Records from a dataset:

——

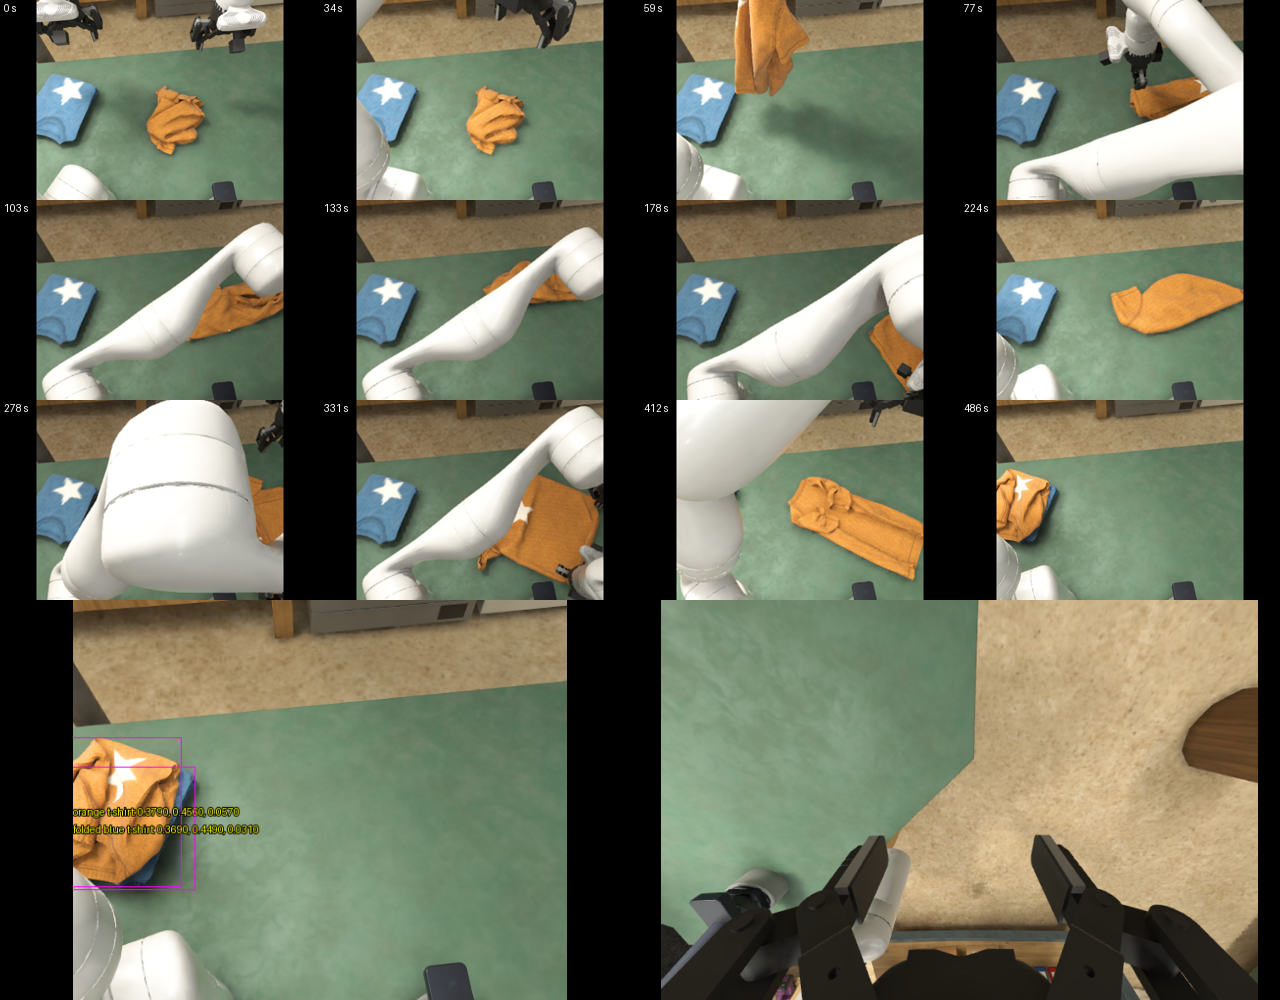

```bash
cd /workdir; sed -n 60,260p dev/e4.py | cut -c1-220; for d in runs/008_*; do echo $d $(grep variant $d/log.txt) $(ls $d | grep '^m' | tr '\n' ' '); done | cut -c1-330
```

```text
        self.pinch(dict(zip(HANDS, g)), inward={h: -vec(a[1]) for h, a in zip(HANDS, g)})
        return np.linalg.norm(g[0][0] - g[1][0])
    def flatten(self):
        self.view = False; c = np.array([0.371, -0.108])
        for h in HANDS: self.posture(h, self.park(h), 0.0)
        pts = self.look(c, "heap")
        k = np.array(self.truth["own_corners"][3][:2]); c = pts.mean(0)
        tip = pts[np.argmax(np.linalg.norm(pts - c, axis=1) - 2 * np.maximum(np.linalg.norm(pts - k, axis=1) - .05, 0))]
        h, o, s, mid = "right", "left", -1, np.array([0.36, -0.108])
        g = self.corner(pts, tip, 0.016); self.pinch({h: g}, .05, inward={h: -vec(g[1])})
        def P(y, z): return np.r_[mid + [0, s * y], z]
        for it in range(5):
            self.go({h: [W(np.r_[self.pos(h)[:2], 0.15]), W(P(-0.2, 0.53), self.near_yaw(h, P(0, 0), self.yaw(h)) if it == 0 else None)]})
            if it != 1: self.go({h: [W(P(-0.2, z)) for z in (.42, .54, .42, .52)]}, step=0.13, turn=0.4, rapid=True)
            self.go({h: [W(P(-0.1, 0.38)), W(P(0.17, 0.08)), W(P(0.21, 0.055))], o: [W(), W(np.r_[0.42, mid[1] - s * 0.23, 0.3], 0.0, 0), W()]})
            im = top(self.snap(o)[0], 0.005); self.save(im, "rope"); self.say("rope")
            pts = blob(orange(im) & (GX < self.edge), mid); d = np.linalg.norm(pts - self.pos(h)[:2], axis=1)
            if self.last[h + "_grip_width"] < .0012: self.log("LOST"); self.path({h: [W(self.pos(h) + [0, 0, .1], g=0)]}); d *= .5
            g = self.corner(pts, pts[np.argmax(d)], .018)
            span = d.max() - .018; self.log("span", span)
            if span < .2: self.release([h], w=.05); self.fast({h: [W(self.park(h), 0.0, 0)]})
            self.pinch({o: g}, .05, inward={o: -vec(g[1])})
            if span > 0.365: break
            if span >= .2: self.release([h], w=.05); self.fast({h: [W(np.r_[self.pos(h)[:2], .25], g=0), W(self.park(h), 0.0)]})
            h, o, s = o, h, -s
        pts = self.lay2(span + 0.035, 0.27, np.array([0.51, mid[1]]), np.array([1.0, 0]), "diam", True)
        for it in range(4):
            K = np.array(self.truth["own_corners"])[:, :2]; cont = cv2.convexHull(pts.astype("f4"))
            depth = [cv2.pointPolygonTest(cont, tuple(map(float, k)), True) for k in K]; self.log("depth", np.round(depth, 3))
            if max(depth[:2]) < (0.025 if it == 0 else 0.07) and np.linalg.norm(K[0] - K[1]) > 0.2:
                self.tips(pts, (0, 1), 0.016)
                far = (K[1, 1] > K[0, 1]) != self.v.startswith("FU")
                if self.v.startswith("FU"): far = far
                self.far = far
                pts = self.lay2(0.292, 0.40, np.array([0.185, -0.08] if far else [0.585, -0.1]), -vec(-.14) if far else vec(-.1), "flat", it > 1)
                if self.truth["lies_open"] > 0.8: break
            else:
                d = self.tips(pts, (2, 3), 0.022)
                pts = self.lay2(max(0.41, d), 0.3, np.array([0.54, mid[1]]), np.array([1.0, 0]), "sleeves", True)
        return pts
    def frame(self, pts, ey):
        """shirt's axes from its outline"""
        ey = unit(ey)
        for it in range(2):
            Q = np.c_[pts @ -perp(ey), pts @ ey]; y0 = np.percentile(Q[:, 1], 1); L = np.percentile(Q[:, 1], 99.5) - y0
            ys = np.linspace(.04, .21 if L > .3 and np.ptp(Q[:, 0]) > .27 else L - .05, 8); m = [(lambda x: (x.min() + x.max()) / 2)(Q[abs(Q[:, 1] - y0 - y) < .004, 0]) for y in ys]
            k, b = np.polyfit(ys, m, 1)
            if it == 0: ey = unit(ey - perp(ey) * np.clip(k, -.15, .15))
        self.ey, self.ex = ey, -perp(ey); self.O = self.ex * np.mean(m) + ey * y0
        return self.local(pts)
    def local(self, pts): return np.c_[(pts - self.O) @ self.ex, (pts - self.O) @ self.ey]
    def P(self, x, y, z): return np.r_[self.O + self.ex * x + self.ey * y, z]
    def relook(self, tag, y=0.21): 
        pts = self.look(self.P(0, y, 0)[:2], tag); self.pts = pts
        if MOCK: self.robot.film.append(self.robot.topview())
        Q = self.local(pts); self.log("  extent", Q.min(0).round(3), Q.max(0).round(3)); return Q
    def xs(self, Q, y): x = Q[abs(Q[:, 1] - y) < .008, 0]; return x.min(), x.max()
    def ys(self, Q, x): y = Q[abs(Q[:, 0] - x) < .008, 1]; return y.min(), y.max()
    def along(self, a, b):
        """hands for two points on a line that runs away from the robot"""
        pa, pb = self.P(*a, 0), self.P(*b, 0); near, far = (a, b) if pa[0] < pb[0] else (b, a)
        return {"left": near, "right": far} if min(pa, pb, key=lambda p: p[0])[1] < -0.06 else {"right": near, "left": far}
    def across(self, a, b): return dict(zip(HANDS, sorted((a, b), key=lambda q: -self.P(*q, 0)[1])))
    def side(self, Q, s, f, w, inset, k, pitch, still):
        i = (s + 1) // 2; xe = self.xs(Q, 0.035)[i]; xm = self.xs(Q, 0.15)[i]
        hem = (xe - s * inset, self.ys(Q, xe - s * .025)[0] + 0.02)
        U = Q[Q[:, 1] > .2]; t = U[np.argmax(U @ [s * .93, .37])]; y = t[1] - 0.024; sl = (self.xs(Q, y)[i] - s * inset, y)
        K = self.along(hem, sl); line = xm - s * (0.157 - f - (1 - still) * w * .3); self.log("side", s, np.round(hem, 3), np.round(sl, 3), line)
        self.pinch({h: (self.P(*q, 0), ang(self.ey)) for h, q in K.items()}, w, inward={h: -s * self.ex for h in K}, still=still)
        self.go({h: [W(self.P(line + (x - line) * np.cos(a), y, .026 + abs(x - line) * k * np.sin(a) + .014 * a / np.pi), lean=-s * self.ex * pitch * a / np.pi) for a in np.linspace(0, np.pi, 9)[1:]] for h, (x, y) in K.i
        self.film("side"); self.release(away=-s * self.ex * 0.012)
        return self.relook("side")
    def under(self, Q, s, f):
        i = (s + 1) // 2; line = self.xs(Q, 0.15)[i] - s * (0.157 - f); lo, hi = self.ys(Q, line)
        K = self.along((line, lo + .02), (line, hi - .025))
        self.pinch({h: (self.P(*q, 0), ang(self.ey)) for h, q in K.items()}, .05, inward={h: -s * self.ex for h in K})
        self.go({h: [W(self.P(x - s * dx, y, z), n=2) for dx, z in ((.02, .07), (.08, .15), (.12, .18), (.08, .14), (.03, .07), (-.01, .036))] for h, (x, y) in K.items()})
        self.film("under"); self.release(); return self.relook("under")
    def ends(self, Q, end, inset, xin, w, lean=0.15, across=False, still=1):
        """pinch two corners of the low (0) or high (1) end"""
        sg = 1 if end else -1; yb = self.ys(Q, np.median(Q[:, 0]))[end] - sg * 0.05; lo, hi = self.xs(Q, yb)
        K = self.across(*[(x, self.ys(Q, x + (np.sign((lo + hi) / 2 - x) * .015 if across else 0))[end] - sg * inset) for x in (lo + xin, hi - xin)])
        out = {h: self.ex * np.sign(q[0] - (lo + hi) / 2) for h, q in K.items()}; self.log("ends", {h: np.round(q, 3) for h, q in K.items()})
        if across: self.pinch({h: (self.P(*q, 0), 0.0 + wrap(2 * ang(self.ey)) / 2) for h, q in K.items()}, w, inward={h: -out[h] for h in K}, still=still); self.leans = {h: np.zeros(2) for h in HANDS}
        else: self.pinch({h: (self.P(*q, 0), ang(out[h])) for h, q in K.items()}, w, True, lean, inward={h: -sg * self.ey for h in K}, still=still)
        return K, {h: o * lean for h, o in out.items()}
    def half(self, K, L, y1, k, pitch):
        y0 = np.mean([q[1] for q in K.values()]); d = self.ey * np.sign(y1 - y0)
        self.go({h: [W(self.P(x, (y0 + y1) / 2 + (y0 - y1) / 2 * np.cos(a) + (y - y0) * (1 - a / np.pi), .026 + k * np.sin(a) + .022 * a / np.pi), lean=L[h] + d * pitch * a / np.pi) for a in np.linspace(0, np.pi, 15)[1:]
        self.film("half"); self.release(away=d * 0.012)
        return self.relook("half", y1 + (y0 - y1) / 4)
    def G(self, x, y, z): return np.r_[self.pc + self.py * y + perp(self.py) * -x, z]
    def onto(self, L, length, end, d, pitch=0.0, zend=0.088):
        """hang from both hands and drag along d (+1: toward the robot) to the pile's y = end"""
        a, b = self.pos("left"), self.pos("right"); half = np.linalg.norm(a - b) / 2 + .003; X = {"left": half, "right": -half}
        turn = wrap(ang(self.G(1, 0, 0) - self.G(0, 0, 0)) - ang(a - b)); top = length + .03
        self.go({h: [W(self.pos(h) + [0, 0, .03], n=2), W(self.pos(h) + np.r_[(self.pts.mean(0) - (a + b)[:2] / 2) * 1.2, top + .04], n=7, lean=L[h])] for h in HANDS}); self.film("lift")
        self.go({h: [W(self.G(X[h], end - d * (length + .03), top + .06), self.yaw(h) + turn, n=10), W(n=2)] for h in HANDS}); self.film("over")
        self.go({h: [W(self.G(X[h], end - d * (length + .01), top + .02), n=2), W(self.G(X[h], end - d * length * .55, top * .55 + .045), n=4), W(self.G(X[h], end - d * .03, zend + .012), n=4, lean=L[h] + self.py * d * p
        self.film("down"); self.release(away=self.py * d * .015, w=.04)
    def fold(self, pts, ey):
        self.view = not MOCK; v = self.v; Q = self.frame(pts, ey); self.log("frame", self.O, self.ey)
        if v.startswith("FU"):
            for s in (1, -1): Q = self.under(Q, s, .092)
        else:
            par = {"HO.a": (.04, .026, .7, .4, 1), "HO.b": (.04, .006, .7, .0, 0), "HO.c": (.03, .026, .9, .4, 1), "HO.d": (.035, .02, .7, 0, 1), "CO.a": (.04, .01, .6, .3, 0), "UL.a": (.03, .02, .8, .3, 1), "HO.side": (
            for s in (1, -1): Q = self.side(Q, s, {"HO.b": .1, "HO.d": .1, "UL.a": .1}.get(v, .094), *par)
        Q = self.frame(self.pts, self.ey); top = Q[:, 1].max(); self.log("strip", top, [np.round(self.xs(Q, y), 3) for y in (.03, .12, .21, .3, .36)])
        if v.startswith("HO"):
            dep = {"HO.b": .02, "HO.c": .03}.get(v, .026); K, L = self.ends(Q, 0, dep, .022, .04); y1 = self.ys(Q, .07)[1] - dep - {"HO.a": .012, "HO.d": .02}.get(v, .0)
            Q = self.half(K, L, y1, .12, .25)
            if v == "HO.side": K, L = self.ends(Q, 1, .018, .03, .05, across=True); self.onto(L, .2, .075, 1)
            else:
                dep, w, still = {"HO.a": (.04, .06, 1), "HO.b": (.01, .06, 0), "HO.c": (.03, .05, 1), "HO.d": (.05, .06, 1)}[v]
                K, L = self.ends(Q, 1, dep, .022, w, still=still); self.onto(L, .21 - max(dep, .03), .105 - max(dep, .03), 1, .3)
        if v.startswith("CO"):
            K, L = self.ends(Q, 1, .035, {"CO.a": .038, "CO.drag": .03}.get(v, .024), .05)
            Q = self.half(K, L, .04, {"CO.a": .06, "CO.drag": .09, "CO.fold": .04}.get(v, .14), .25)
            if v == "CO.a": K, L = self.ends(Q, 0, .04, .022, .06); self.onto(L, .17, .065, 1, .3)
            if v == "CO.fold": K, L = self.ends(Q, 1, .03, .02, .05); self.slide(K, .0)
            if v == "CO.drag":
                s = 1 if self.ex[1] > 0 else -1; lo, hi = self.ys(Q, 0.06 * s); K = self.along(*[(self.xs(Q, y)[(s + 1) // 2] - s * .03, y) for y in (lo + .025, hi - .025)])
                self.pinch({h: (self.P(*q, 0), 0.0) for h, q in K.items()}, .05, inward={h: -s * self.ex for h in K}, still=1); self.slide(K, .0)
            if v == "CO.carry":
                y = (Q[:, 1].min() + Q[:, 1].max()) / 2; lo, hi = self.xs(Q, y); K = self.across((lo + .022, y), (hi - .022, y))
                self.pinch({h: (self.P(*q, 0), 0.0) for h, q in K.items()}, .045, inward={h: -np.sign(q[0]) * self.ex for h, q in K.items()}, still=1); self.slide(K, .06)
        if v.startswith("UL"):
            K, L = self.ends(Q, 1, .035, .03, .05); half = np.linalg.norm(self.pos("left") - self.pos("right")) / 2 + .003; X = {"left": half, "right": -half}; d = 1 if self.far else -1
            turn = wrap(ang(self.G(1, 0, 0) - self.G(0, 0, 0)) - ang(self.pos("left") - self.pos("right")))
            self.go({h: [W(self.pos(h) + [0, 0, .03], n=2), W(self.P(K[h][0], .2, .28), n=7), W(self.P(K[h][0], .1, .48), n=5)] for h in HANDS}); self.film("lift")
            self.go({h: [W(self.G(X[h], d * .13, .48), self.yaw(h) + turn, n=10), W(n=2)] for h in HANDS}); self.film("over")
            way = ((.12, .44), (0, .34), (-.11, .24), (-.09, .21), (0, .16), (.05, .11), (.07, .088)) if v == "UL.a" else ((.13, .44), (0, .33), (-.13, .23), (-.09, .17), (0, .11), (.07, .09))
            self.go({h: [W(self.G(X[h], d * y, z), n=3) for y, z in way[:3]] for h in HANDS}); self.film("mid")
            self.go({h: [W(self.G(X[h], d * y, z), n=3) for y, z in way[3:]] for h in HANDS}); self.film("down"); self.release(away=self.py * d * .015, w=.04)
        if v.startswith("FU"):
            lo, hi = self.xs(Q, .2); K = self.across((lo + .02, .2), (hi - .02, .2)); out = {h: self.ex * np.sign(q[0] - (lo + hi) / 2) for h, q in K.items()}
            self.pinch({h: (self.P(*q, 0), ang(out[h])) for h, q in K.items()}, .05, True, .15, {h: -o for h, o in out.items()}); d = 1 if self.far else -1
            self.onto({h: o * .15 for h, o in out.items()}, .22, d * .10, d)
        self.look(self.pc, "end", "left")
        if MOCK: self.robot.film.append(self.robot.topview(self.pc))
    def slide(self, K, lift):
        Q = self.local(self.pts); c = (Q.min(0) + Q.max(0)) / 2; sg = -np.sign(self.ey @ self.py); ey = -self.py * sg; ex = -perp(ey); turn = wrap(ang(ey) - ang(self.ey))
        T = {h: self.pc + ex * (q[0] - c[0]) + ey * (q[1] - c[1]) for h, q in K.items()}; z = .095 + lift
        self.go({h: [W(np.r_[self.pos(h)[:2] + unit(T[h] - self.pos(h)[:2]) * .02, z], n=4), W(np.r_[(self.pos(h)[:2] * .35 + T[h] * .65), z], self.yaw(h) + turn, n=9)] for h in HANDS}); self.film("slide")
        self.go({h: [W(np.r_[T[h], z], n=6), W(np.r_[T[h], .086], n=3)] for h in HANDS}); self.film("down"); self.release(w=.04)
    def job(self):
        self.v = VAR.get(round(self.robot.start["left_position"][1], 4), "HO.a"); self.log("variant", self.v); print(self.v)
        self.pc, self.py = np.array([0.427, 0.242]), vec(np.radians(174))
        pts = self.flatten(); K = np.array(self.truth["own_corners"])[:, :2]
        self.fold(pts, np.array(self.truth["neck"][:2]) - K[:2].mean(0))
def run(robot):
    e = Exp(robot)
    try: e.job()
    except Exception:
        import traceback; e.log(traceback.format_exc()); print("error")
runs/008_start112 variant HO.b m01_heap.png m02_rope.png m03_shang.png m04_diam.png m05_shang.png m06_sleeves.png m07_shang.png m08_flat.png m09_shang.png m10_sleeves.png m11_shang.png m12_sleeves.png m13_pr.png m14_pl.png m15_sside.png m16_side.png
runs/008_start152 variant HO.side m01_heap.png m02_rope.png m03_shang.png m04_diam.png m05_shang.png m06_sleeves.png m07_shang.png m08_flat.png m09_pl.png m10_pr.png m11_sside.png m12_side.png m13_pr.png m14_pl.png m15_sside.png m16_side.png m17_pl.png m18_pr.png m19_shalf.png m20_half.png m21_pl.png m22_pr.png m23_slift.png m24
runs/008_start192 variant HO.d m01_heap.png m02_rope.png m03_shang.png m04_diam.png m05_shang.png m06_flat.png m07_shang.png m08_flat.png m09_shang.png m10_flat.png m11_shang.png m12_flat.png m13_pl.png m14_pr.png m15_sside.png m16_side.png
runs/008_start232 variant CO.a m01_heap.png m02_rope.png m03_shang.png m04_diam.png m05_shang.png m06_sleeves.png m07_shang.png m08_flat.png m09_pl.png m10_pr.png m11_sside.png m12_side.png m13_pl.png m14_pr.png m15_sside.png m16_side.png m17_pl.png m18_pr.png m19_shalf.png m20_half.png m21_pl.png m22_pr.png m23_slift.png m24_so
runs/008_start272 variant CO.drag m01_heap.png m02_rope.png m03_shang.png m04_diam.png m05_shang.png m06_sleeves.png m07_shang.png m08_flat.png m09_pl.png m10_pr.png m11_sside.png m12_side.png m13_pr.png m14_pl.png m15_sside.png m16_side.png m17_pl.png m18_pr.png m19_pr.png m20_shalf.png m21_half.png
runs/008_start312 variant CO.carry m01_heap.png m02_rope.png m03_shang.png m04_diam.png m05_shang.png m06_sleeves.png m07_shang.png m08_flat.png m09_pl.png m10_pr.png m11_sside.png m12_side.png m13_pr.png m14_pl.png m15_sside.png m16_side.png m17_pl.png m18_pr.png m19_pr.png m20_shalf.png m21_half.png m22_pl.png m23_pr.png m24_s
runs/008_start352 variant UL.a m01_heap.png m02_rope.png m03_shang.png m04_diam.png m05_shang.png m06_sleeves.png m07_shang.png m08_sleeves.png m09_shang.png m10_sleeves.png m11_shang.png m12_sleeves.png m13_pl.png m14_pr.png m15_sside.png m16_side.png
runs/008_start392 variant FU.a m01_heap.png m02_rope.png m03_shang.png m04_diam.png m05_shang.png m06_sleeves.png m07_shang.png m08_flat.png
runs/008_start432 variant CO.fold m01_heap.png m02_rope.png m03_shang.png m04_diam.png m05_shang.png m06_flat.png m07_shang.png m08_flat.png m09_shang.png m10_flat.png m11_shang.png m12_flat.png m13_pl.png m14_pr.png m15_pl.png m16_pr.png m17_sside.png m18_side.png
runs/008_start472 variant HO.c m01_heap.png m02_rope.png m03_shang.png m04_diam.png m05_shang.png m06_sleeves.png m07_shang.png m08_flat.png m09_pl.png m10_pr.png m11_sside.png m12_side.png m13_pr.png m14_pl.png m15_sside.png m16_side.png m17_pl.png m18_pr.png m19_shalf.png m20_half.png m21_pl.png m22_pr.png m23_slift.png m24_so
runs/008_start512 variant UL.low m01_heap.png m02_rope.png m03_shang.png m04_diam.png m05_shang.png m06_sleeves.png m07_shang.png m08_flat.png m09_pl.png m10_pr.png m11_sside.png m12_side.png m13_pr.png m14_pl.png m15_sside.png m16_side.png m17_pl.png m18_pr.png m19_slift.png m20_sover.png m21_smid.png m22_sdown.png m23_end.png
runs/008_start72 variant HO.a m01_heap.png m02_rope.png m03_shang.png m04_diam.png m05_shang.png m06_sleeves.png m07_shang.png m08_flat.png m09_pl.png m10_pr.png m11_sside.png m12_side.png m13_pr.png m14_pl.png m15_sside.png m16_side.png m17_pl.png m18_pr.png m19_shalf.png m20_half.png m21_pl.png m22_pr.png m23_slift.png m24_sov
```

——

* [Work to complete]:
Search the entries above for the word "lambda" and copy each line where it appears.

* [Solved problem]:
            ys = np.linspace(.04, .21 if L > .3 and np.ptp(Q[:, 0]) > .27 else L - .05, 8); m = [(lambda x: (x.min() + x.max()) / 2)(Q[abs(Q[:, 1] - y0 - y) < .004, 0]) for y in ys]
        return {"left": near, "right": far} if min(pa, pb, key=lambda p: p[0])[1] < -0.06 else {"right": near, "left": far}
    def across(self, a, b): return dict(zip(HANDS, sorted((a, b), key=lambda q: -self.P(*q, 0)[1])))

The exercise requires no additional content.